LC-3 Assembly Subtract Two Numbers

Question

I am having problem with this question as I am new to LC-3 programming.

Write a LC-3 code to subtract the value in R1 from the value in R0 and place the result in R5. That is, write the assembly code for R5 := R0 - R1. Assume R1=10 and R0 is 12.

Answer 1

Per your question, we can assume that 12 and 10 are already in R0 and R1 , so the correct algorithm starts at the NOT instruction and ends at HALT ; however, the other instructions are included to allow you to run this code.

The solution is to add R0 with -R1 . We find -R1 by doing bitwise inversion ( NOT ) on the number in R1 and adding 1. This gives us the 2's complement negation of R1.

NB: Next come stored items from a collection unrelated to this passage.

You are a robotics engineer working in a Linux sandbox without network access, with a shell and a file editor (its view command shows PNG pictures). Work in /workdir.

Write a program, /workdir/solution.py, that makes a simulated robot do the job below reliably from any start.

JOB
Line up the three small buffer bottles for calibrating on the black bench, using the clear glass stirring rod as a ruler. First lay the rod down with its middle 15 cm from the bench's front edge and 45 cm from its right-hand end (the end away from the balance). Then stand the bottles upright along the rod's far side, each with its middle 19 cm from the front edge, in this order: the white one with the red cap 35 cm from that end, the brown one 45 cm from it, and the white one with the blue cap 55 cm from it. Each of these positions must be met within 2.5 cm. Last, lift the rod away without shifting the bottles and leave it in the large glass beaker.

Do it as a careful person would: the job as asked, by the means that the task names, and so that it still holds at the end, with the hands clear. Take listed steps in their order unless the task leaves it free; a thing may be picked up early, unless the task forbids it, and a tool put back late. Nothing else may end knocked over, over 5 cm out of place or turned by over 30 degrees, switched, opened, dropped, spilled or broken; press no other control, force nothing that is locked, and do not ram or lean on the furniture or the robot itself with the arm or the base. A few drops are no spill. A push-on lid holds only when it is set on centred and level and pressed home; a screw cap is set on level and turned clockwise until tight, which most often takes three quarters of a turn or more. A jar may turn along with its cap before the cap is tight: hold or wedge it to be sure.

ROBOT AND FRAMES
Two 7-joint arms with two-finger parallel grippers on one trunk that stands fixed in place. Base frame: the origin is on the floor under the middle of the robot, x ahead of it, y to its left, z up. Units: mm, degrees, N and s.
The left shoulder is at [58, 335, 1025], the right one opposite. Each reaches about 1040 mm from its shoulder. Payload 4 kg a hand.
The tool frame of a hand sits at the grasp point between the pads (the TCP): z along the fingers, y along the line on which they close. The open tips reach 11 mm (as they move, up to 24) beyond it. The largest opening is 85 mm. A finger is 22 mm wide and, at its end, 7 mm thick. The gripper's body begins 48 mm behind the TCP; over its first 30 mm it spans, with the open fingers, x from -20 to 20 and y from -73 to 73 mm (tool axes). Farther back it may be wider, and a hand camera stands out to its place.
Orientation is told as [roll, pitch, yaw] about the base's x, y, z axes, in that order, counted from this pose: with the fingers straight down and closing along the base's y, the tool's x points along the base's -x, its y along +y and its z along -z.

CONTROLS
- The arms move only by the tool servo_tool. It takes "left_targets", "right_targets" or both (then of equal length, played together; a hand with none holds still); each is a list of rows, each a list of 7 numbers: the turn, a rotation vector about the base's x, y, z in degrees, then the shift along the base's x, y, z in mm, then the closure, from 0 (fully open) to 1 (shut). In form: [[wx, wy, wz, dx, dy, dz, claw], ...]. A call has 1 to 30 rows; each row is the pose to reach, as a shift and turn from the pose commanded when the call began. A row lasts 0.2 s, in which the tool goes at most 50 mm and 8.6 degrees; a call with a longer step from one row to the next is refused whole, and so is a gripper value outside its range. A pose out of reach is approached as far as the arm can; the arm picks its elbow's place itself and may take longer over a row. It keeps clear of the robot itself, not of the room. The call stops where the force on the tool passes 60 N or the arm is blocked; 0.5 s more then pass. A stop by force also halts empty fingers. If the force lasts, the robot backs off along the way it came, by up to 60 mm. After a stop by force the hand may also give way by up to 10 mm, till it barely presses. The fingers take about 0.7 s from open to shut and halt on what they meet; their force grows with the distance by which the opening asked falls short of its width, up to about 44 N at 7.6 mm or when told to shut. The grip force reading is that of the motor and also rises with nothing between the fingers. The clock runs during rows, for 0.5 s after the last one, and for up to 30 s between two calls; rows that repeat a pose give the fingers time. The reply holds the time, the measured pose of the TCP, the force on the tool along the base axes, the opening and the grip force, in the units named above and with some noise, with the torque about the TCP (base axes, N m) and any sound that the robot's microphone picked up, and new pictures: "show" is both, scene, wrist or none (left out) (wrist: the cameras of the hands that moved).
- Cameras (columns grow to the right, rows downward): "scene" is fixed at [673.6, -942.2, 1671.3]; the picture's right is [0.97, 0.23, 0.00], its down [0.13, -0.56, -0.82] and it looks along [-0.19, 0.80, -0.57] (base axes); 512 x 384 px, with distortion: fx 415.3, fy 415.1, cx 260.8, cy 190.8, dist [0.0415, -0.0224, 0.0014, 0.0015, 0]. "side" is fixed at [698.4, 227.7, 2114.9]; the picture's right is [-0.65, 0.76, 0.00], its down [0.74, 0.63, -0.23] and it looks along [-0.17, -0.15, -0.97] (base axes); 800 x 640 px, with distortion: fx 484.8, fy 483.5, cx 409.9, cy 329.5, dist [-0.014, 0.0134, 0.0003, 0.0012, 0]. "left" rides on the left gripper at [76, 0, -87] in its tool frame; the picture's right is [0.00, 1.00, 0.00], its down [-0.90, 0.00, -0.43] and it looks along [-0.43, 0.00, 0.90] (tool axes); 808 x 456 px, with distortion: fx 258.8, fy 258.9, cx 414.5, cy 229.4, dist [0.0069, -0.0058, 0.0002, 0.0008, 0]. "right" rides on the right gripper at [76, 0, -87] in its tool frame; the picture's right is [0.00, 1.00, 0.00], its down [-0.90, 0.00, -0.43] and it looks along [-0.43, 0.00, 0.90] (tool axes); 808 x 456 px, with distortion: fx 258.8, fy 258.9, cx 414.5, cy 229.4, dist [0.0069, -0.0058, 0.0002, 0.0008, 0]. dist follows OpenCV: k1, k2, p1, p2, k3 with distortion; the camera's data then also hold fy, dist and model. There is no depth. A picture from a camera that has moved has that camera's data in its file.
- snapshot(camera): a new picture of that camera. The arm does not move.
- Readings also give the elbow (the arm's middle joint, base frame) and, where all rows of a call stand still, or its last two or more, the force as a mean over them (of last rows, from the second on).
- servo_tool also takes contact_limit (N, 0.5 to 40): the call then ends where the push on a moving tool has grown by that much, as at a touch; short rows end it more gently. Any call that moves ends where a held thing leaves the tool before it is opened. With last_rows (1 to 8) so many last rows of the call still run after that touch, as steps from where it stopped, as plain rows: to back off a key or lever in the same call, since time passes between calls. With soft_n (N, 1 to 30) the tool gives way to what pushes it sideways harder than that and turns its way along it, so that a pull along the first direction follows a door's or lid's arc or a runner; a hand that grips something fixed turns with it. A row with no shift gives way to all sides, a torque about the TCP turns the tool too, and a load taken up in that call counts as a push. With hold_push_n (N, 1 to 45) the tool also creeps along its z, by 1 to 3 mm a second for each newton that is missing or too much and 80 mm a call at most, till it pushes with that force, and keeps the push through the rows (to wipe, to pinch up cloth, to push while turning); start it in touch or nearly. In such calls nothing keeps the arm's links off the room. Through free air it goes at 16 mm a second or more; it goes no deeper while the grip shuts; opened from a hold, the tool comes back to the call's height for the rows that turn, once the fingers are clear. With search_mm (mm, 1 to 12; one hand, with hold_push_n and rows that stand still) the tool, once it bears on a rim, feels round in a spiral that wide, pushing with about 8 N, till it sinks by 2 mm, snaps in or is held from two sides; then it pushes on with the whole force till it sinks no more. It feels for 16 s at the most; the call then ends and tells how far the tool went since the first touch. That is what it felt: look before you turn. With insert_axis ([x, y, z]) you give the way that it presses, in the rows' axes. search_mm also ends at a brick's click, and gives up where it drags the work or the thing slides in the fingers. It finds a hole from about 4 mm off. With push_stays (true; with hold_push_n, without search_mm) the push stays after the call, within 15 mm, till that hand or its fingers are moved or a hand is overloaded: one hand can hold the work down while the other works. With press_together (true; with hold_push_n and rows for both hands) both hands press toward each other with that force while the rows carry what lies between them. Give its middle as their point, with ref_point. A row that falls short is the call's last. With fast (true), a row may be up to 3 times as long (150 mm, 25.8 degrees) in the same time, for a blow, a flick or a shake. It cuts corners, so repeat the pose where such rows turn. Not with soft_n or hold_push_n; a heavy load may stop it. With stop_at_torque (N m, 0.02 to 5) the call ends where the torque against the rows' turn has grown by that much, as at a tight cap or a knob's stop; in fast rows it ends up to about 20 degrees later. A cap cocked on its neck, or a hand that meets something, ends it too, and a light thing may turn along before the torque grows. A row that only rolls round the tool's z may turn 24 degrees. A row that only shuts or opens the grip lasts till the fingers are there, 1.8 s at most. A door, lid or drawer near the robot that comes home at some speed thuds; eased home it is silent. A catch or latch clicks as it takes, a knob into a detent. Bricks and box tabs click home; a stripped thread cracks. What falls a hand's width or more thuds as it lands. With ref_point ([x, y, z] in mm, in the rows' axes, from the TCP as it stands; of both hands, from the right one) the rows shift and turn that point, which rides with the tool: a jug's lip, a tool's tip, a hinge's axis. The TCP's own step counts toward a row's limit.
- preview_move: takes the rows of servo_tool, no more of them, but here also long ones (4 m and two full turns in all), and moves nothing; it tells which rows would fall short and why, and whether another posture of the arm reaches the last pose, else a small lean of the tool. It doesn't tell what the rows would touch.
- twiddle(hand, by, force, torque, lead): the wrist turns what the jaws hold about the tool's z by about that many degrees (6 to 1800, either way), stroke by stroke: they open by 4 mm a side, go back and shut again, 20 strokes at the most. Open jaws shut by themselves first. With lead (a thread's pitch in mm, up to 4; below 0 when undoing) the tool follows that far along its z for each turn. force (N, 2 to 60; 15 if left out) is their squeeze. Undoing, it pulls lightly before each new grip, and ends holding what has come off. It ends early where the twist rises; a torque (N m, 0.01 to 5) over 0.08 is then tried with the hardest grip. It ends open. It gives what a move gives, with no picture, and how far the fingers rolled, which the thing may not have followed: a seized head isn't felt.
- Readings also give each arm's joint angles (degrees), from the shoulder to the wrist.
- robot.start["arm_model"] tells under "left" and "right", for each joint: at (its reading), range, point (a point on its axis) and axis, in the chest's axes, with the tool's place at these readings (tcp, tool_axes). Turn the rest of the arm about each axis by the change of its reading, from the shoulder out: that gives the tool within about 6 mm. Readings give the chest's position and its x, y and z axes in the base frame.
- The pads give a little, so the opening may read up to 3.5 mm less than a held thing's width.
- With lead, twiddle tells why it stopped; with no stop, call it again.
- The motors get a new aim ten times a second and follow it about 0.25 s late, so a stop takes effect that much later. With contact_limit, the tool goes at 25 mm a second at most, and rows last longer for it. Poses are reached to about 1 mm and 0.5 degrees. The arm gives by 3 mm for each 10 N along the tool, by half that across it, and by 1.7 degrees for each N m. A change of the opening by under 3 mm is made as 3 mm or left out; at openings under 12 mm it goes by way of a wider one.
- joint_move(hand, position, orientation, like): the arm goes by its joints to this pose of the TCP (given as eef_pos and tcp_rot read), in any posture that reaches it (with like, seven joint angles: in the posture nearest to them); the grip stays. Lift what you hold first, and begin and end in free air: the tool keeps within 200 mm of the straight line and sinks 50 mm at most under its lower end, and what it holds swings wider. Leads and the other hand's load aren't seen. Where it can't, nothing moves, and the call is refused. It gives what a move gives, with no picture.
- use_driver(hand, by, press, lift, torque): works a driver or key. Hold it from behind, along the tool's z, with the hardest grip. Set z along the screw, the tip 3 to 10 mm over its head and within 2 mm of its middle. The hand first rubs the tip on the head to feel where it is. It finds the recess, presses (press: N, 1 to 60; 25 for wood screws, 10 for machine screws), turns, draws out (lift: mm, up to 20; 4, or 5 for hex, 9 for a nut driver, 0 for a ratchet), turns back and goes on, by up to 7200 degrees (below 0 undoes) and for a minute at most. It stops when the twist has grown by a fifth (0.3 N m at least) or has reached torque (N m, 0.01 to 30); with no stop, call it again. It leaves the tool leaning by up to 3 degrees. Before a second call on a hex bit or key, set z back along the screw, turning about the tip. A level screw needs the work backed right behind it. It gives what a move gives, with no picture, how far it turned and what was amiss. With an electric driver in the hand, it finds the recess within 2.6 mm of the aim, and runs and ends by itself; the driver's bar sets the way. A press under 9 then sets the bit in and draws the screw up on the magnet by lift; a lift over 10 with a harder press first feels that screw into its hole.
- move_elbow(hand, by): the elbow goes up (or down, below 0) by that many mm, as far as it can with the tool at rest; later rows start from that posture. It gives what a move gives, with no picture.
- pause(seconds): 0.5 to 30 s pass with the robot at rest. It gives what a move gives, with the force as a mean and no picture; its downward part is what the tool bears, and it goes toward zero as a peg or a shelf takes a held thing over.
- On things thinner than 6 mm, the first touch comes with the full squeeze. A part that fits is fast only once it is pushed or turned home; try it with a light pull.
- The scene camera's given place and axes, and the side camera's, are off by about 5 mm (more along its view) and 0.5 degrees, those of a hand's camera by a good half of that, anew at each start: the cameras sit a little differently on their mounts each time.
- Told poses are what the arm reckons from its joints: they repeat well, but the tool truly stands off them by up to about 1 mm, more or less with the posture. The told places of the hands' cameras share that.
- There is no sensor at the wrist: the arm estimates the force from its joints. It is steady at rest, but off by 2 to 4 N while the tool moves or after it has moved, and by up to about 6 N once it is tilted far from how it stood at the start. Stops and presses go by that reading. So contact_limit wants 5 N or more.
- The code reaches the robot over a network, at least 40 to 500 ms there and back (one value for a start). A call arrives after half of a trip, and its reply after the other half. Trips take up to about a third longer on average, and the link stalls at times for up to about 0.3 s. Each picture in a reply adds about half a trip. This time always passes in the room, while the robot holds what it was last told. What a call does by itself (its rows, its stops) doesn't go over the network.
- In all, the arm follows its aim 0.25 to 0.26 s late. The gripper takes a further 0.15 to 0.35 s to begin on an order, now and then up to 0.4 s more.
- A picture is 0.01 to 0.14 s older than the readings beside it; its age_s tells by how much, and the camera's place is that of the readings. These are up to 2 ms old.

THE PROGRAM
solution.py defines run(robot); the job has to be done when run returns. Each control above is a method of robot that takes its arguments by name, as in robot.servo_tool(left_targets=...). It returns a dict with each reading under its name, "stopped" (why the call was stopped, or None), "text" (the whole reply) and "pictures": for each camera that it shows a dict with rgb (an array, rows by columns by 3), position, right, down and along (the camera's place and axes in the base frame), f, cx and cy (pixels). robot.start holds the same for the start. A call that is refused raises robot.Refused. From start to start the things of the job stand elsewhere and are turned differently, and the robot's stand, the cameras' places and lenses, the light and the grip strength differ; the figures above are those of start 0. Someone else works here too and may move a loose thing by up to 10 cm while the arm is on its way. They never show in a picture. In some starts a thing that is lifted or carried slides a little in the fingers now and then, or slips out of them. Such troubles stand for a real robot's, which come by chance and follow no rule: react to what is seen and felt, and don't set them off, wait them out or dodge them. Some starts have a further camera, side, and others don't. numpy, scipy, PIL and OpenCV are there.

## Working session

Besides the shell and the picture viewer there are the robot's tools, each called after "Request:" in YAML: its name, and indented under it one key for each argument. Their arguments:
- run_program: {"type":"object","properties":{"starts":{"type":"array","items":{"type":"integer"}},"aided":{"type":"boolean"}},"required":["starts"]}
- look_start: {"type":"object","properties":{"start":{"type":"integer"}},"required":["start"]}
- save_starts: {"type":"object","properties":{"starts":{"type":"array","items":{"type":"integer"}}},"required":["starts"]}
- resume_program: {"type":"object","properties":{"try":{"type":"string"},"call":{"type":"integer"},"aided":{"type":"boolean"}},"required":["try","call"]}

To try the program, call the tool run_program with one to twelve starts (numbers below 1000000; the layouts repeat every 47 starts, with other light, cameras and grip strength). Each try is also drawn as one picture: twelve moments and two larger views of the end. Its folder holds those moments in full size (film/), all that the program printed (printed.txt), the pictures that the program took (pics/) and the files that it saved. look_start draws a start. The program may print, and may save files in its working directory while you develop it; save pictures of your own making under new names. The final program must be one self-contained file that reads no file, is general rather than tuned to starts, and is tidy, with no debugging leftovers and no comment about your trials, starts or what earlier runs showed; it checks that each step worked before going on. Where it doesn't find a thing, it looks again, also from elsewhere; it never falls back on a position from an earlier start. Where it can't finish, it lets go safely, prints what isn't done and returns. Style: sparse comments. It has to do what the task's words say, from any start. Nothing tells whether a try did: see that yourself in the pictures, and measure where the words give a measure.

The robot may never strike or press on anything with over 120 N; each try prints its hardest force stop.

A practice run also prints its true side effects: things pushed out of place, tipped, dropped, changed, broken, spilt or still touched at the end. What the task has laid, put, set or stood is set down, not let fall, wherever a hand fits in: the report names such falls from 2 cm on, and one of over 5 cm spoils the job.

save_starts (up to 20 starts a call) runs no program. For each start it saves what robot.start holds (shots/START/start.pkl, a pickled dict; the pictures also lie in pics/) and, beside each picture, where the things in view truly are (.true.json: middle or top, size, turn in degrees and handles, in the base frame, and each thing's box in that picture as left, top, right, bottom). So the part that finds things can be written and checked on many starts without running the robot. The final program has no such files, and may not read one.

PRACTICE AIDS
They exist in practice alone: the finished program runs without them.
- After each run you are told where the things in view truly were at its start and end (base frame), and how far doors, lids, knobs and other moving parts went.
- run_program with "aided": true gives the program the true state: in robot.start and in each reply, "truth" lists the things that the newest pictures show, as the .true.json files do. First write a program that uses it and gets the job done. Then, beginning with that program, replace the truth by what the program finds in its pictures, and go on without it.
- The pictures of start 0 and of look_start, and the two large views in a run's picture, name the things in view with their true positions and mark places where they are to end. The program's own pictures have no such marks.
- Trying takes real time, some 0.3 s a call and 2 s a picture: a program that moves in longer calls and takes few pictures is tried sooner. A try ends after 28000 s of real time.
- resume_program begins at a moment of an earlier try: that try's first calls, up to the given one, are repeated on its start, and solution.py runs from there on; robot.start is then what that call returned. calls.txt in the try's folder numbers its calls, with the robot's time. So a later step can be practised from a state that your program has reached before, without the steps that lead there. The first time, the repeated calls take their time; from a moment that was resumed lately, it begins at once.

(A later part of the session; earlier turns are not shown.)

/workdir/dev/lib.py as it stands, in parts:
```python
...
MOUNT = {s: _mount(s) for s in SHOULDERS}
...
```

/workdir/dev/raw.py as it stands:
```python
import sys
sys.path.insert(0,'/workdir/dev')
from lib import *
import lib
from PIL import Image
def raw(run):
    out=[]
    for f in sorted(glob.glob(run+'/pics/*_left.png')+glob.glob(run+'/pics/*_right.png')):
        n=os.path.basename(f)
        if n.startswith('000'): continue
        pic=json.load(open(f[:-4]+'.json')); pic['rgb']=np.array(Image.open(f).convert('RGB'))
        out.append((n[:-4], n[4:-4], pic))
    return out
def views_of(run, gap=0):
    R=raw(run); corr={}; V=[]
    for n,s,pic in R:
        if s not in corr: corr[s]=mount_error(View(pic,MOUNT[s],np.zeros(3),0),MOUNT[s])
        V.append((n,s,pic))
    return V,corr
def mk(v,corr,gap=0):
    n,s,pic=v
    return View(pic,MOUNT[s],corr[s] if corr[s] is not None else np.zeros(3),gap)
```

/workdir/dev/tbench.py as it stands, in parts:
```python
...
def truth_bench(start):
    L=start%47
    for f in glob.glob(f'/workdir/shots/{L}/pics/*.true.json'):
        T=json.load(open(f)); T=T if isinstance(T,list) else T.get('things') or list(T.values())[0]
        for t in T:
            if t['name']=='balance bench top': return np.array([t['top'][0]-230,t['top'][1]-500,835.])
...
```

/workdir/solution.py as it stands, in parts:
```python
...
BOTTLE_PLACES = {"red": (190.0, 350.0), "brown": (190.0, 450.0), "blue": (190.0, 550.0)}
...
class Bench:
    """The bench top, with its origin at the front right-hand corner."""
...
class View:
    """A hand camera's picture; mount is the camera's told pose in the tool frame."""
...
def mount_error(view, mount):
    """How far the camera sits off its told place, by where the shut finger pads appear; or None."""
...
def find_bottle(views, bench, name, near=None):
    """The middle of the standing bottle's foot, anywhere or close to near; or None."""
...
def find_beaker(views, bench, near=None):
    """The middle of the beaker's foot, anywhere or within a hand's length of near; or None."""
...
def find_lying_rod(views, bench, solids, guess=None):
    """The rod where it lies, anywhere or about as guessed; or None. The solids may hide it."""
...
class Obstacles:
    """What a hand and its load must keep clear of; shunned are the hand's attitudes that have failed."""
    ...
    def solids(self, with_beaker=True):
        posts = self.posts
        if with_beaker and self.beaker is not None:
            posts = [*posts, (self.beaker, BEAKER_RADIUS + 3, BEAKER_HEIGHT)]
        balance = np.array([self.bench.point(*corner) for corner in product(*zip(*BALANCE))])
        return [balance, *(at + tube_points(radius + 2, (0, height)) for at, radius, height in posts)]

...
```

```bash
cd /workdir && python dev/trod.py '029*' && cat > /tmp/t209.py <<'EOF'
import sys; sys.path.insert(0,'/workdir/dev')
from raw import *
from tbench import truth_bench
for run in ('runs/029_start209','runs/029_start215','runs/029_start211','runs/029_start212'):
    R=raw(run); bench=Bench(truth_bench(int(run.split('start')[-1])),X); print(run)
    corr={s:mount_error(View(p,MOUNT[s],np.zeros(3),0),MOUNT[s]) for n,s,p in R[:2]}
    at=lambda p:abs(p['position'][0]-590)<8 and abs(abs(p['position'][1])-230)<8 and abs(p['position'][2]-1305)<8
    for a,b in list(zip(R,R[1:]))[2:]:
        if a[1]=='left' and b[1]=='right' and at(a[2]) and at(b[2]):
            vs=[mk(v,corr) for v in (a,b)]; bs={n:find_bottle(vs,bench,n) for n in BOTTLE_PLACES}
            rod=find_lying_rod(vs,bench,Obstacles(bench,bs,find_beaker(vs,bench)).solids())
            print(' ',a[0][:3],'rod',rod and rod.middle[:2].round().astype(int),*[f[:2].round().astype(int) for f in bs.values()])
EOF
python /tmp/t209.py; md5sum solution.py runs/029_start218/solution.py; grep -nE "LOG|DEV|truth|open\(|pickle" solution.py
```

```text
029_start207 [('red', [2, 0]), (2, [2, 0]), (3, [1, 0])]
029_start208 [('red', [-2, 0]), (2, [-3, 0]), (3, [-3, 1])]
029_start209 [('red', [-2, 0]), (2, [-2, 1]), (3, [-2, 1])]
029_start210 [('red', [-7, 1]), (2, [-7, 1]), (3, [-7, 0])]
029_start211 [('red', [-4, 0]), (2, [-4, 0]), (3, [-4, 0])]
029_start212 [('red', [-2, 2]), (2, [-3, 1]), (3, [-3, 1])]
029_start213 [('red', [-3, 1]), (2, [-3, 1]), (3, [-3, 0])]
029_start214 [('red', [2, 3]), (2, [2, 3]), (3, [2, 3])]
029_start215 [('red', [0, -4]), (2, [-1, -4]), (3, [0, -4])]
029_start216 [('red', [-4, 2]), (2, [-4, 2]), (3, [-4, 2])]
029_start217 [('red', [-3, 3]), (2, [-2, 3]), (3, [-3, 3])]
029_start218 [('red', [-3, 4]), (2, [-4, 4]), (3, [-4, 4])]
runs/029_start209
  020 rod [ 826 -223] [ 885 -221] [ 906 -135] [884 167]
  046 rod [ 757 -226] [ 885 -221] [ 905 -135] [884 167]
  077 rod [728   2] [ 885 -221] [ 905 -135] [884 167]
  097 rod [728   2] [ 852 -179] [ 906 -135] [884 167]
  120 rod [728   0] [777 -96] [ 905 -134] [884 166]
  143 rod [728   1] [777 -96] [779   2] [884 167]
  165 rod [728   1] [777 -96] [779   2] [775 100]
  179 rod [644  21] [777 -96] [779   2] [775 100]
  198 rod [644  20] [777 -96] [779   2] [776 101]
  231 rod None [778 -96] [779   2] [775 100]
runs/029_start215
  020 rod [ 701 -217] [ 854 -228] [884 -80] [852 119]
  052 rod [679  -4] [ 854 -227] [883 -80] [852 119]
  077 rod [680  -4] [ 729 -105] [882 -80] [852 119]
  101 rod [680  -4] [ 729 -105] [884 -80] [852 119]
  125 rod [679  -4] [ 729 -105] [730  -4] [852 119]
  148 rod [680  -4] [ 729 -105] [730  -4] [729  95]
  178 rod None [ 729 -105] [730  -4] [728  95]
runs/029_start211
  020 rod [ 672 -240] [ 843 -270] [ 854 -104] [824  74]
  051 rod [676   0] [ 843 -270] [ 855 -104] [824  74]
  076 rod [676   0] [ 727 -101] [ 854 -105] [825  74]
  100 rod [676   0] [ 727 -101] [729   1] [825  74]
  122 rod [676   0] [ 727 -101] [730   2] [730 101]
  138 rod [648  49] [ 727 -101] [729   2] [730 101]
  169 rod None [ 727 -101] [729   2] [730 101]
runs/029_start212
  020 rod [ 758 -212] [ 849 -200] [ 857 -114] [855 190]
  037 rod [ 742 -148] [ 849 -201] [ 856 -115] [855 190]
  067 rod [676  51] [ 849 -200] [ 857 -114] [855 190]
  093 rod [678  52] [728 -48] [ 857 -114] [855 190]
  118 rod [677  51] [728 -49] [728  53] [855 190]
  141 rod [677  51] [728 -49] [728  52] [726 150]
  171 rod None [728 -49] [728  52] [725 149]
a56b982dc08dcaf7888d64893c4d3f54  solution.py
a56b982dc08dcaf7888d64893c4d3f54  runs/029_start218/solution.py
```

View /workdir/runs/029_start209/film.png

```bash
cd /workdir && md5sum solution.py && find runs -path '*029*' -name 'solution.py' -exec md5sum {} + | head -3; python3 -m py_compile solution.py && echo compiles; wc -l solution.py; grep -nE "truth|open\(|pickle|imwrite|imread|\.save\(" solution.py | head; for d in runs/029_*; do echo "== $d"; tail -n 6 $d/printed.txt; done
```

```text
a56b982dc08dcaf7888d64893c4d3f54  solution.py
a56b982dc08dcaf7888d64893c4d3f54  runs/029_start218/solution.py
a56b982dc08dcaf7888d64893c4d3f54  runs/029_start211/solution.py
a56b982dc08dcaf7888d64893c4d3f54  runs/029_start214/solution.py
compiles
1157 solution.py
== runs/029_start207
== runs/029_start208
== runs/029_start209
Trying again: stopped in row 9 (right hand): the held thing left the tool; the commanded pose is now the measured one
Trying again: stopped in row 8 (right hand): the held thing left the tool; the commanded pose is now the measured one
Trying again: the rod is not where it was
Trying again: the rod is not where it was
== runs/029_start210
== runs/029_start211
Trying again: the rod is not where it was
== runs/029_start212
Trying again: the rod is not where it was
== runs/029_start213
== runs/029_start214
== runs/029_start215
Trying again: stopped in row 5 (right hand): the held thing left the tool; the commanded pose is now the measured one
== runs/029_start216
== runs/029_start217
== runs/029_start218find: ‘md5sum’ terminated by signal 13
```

If you do not understand two's complement arithmetic, I suggest looking here . After the subtraction in performed, we restore the original number to R1 .

.orig x3000

LD R0, A        ; A(12) => R0 (this is assumed)
LD R1, B        ; B(10) => R1 (this is assumed)
                ; find negative of the two's complement number in R1
NOT R1, R1
ADD R1, R1, 1
ADD R5, R0, R1  ; R0 - R1 => R5
LD R1, B        ; Restore R1
HALT

A .fill 12
B .fill 10

.end